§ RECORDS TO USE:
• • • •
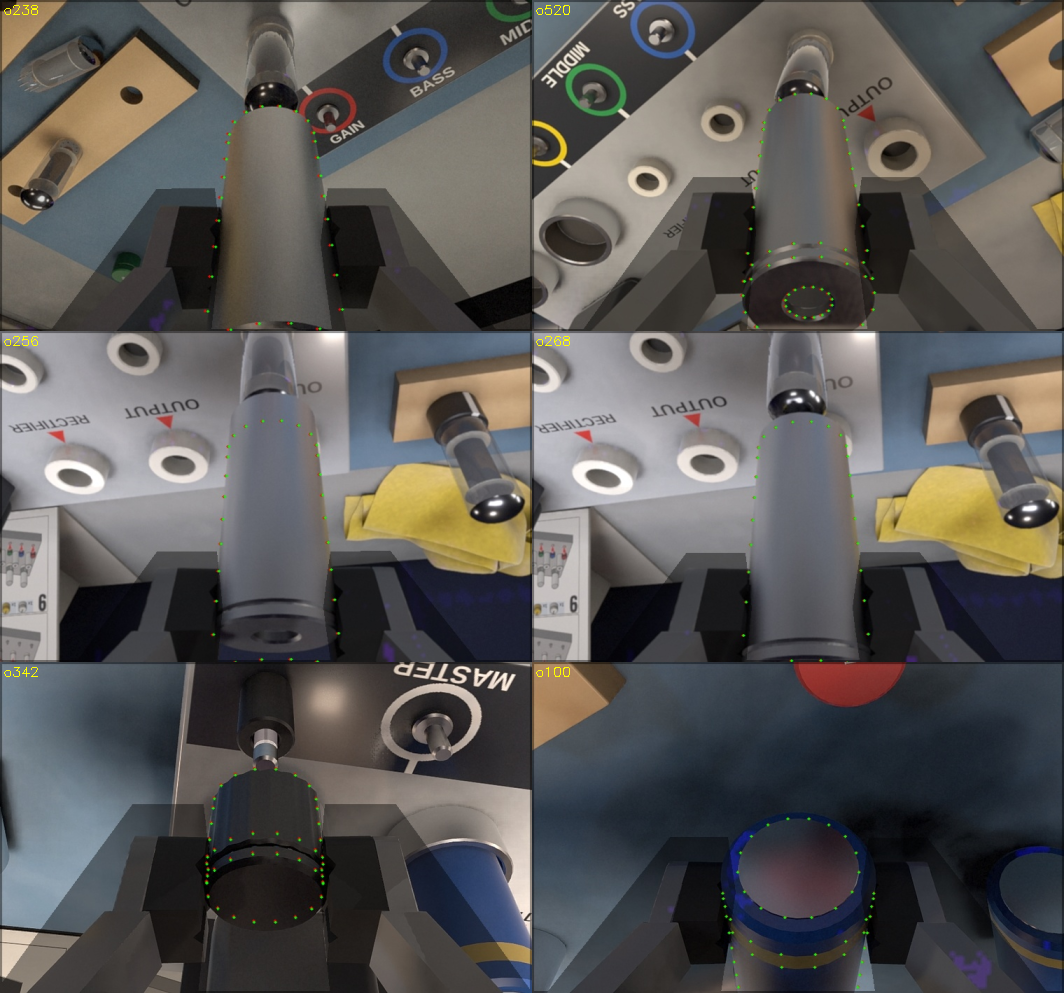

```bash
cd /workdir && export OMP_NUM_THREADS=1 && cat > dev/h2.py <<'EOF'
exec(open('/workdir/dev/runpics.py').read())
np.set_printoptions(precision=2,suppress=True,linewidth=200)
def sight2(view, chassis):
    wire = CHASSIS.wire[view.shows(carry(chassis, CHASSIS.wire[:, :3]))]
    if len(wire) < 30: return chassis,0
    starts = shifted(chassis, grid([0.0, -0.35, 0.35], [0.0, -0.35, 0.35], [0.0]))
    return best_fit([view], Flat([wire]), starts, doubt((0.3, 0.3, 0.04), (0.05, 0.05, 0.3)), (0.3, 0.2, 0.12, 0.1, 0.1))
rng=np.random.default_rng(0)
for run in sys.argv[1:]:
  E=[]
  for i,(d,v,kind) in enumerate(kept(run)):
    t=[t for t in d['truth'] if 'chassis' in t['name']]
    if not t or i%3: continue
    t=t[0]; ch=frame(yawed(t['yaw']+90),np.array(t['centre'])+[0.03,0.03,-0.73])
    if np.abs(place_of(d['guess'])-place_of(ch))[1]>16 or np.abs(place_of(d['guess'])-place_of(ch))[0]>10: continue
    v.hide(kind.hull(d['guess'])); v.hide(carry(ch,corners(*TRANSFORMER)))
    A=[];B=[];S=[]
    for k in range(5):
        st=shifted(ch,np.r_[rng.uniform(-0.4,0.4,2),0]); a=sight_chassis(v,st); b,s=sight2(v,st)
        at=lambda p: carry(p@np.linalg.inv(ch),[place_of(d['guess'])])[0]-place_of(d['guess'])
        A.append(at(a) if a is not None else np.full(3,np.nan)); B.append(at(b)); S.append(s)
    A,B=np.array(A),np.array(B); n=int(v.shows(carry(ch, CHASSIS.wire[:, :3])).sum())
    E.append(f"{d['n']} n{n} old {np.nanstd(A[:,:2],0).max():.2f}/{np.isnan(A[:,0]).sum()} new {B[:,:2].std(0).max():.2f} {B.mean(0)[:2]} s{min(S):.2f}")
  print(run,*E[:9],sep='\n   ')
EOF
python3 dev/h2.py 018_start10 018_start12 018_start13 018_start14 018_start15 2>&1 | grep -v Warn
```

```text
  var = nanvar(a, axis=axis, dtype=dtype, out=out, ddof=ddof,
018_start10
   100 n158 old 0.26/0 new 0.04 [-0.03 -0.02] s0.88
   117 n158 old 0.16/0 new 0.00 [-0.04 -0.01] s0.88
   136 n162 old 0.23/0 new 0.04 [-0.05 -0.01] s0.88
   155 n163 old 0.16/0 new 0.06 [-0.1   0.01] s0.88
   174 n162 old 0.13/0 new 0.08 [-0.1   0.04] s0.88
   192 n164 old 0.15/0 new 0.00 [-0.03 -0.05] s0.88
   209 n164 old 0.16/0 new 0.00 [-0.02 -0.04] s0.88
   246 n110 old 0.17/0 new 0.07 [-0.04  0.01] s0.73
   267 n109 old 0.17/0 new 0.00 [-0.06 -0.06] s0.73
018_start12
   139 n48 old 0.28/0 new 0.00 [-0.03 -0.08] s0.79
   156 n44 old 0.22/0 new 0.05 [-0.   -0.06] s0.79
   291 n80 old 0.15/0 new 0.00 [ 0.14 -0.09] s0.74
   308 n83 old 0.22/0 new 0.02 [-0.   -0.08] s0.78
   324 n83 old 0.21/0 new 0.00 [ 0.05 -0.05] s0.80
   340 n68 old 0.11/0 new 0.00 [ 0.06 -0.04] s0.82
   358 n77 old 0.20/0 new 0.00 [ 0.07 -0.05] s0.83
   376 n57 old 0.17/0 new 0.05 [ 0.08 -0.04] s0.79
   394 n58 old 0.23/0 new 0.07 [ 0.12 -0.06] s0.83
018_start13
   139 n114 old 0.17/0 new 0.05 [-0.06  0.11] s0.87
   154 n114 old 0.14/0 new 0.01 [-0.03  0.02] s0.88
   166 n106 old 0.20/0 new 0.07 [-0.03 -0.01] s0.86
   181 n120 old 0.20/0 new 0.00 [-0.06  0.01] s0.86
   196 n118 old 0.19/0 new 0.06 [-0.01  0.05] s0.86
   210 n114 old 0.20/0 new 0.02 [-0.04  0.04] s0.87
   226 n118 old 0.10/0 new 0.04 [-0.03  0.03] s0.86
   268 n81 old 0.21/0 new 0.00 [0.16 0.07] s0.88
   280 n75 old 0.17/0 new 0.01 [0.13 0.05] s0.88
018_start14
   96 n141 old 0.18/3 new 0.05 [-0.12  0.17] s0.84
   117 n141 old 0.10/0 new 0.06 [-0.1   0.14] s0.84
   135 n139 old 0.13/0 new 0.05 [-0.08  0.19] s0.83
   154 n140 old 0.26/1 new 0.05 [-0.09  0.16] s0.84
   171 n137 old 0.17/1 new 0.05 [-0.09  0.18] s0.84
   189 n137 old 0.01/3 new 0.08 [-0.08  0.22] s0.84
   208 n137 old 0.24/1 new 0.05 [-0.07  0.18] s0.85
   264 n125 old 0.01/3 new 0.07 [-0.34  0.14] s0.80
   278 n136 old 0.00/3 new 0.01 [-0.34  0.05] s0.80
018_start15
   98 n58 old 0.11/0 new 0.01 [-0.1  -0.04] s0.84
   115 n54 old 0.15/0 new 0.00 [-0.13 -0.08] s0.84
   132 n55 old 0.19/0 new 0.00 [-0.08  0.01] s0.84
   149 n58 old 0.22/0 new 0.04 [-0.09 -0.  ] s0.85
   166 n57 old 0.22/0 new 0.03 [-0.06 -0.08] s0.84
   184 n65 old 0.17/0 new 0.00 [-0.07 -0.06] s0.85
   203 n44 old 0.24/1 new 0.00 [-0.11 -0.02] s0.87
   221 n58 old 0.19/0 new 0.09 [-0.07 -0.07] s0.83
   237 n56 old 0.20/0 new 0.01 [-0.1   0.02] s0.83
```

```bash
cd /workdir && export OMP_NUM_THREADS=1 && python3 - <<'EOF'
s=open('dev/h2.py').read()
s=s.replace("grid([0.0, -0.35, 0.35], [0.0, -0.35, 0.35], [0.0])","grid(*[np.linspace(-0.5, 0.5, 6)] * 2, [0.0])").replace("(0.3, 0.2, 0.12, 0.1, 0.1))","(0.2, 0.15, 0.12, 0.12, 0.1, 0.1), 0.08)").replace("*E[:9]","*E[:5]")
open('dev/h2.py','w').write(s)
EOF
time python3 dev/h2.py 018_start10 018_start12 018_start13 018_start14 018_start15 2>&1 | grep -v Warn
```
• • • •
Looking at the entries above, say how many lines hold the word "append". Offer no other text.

2